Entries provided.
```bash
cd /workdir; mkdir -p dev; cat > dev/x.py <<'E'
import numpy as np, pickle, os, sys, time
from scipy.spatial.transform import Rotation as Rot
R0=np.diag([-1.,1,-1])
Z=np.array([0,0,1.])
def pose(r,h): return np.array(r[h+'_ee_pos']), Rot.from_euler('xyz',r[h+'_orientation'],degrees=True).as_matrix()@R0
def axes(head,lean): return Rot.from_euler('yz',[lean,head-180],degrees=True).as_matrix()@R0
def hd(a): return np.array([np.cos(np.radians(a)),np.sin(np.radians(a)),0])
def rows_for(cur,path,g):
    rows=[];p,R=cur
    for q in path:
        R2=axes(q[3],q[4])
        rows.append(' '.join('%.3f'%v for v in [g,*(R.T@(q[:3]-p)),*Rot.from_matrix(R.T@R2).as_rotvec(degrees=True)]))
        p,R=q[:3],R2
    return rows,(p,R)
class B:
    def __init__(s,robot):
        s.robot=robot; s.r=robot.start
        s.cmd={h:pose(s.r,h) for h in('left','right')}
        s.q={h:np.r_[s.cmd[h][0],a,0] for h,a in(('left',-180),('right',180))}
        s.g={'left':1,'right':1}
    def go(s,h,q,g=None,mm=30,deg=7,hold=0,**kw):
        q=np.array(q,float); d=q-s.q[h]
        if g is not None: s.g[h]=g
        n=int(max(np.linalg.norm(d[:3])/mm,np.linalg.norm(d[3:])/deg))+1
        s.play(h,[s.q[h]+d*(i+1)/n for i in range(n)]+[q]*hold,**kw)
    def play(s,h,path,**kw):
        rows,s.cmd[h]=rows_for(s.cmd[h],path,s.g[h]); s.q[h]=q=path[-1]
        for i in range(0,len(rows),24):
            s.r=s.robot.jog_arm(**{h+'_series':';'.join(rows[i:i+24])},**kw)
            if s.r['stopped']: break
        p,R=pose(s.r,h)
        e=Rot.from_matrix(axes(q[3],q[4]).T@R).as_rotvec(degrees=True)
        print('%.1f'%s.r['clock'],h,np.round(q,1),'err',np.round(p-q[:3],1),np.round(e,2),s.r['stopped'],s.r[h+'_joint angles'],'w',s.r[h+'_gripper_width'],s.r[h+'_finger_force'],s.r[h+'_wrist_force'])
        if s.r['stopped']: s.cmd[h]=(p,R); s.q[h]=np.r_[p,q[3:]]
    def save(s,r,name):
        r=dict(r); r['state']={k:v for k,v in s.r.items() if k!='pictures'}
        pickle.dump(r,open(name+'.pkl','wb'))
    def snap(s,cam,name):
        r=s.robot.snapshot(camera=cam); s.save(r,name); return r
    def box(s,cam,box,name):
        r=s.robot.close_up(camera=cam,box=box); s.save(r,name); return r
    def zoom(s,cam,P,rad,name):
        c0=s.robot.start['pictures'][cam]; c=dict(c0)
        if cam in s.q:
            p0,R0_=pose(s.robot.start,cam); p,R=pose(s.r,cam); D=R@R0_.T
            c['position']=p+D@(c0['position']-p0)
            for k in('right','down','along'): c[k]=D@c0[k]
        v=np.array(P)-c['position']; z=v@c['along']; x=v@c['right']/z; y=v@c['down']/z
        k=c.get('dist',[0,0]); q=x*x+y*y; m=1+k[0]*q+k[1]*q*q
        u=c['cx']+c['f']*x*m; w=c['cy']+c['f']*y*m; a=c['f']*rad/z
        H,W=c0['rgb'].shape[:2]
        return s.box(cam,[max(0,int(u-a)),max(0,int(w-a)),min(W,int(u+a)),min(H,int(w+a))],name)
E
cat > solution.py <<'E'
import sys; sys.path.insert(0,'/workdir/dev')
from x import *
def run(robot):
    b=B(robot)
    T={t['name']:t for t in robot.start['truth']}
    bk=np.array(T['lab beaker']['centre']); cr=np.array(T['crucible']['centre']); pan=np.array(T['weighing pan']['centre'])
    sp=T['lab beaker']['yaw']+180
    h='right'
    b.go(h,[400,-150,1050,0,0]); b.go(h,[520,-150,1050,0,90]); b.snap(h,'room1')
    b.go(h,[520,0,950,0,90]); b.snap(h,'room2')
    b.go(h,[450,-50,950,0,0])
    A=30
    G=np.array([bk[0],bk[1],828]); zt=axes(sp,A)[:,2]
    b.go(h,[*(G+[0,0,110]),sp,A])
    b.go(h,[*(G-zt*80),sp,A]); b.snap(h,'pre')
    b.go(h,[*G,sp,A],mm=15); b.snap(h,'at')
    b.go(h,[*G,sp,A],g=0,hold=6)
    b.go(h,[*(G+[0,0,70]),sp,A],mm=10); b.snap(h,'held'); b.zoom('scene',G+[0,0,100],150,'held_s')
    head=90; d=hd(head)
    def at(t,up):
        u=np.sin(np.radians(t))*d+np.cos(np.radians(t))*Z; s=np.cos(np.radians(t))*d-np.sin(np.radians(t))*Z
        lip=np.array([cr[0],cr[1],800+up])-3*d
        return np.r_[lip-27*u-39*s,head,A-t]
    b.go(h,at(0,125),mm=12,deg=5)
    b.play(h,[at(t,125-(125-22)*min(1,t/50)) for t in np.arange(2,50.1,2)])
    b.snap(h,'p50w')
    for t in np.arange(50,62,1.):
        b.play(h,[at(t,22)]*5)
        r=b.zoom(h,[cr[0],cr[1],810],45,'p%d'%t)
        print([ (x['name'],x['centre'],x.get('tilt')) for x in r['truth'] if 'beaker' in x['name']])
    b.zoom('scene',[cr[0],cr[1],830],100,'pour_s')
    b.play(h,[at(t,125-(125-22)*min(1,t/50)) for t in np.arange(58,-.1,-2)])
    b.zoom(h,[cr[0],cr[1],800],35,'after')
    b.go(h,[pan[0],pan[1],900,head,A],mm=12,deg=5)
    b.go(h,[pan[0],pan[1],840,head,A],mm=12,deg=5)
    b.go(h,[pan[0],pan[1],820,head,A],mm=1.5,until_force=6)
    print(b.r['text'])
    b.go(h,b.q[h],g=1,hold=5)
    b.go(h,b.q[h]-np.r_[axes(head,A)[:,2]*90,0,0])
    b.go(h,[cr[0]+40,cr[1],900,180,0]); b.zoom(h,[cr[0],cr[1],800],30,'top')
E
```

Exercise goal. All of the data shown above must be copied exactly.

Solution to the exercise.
```bash
cd /workdir; mkdir -p dev; cat > dev/x.py <<'E'
import numpy as np, pickle, os, sys, time
from scipy.spatial.transform import Rotation as Rot
R0=np.diag([-1.,1,-1])
Z=np.array([0,0,1.])
def pose(r,h): return np.array(r[h+'_ee_pos']), Rot.from_euler('xyz',r[h+'_orientation'],degrees=True).as_matrix()@R0
def axes(head,lean): return Rot.from_euler('yz',[lean,head-180],degrees=True).as_matrix()@R0
def hd(a): return np.array([np.cos(np.radians(a)),np.sin(np.radians(a)),0])
def rows_for(cur,path,g):
    rows=[];p,R=cur
    for q in path:
        R2=axes(q[3],q[4])
        rows.append(' '.join('%.3f'%v for v in [g,*(R.T@(q[:3]-p)),*Rot.from_matrix(R.T@R2).as_rotvec(degrees=True)]))
        p,R=q[:3],R2
    return rows,(p,R)
class B:
    def __init__(s,robot):
        s.robot=robot; s.r=robot.start
        s.cmd={h:pose(s.r,h) for h in('left','right')}
        s.q={h:np.r_[s.cmd[h][0],a,0] for h,a in(('left',-180),('right',180))}
        s.g={'left':1,'right':1}
    def go(s,h,q,g=None,mm=30,deg=7,hold=0,**kw):
        q=np.array(q,float); d=q-s.q[h]
        if g is not None: s.g[h]=g
        n=int(max(np.linalg.norm(d[:3])/mm,np.linalg.norm(d[3:])/deg))+1
        s.play(h,[s.q[h]+d*(i+1)/n for i in range(n)]+[q]*hold,**kw)
    def play(s,h,path,**kw):
        rows,s.cmd[h]=rows_for(s.cmd[h],path,s.g[h]); s.q[h]=q=path[-1]
        for i in range(0,len(rows),24):
            s.r=s.robot.jog_arm(**{h+'_series':';'.join(rows[i:i+24])},**kw)
            if s.r['stopped']: break
        p,R=pose(s.r,h)
        e=Rot.from_matrix(axes(q[3],q[4]).T@R).as_rotvec(degrees=True)
        print('%.1f'%s.r['clock'],h,np.round(q,1),'err',np.round(p-q[:3],1),np.round(e,2),s.r['stopped'],s.r[h+'_joint angles'],'w',s.r[h+'_gripper_width'],s.r[h+'_finger_force'],s.r[h+'_wrist_force'])
        if s.r['stopped']: s.cmd[h]=(p,R); s.q[h]=np.r_[p,q[3:]]
    def save(s,r,name):
        r=dict(r); r['state']={k:v for k,v in s.r.items() if k!='pictures'}
        pickle.dump(r,open(name+'.pkl','wb'))
    def snap(s,cam,name):
        r=s.robot.snapshot(camera=cam); s.save(r,name); return r
    def box(s,cam,box,name):
        r=s.robot.close_up(camera=cam,box=box); s.save(r,name); return r
    def zoom(s,cam,P,rad,name):
        c0=s.robot.start['pictures'][cam]; c=dict(c0)
        if cam in s.q:
            p0,R0_=pose(s.robot.start,cam); p,R=pose(s.r,cam); D=R@R0_.T
            c['position']=p+D@(c0['position']-p0)
            for k in('right','down','along'): c[k]=D@c0[k]
        v=np.array(P)-c['position']; z=v@c['along']; x=v@c['right']/z; y=v@c['down']/z
        k=c.get('dist',[0,0]); q=x*x+y*y; m=1+k[0]*q+k[1]*q*q
        u=c['cx']+c['f']*x*m; w=c['cy']+c['f']*y*m; a=c['f']*rad/z
        H,W=c0['rgb'].shape[:2]
        return s.box(cam,[max(0,int(u-a)),max(0,int(w-a)),min(W,int(u+a)),min(H,int(w+a))],name)
E
cat > solution.py <<'E'
import sys; sys.path.insert(0,'/workdir/dev')
from x import *
def run(robot):
    b=B(robot)
    T={t['name']:t for t in robot.start['truth']}
    bk=np.array(T['lab beaker']['centre']); cr=np.array(T['crucible']['centre']); pan=np.array(T['weighing pan']['centre'])
    sp=T['lab beaker']['yaw']+180
    h='right'
    b.go(h,[400,-150,1050,0,0]); b.go(h,[520,-150,1050,0,90]); b.snap(h,'room1')
    b.go(h,[520,0,950,0,90]); b.snap(h,'room2')
    b.go(h,[450,-50,950,0,0])
    A=30
    G=np.array([bk[0],bk[1],828]); zt=axes(sp,A)[:,2]
    b.go(h,[*(G+[0,0,110]),sp,A])
    b.go(h,[*(G-zt*80),sp,A]); b.snap(h,'pre')
    b.go(h,[*G,sp,A],mm=15); b.snap(h,'at')
    b.go(h,[*G,sp,A],g=0,hold=6)
    b.go(h,[*(G+[0,0,70]),sp,A],mm=10); b.snap(h,'held'); b.zoom('scene',G+[0,0,100],150,'held_s')
    head=90; d=hd(head)
    def at(t,up):
        u=np.sin(np.radians(t))*d+np.cos(np.radians(t))*Z; s=np.cos(np.radians(t))*d-np.sin(np.radians(t))*Z
        lip=np.array([cr[0],cr[1],800+up])-3*d
        return np.r_[lip-27*u-39*s,head,A-t]
    b.go(h,at(0,125),mm=12,deg=5)
    b.play(h,[at(t,125-(125-22)*min(1,t/50)) for t in np.arange(2,50.1,2)])
    b.snap(h,'p50w')
    for t in np.arange(50,62,1.):
        b.play(h,[at(t,22)]*5)
        r=b.zoom(h,[cr[0],cr[1],810],45,'p%d'%t)
        print([ (x['name'],x['centre'],x.get('tilt')) for x in r['truth'] if 'beaker' in x['name']])
    b.zoom('scene',[cr[0],cr[1],830],100,'pour_s')
    b.play(h,[at(t,125-(125-22)*min(1,t/50)) for t in np.arange(58,-.1,-2)])
    b.zoom(h,[cr[0],cr[1],800],35,'after')
    b.go(h,[pan[0],pan[1],900,head,A],mm=12,deg=5)
    b.go(h,[pan[0],pan[1],840,head,A],mm=12,deg=5)
    b.go(h,[pan[0],pan[1],820,head,A],mm=1.5,until_force=6)
    print(b.r['text'])
    b.go(h,b.q[h],g=1,hold=5)
    b.go(h,b.q[h]-np.r_[axes(head,A)[:,2]*90,0,0])
    b.go(h,[cr[0]+40,cr[1],900,180,0]); b.zoom(h,[cr[0],cr[1],800],30,'top')
E
```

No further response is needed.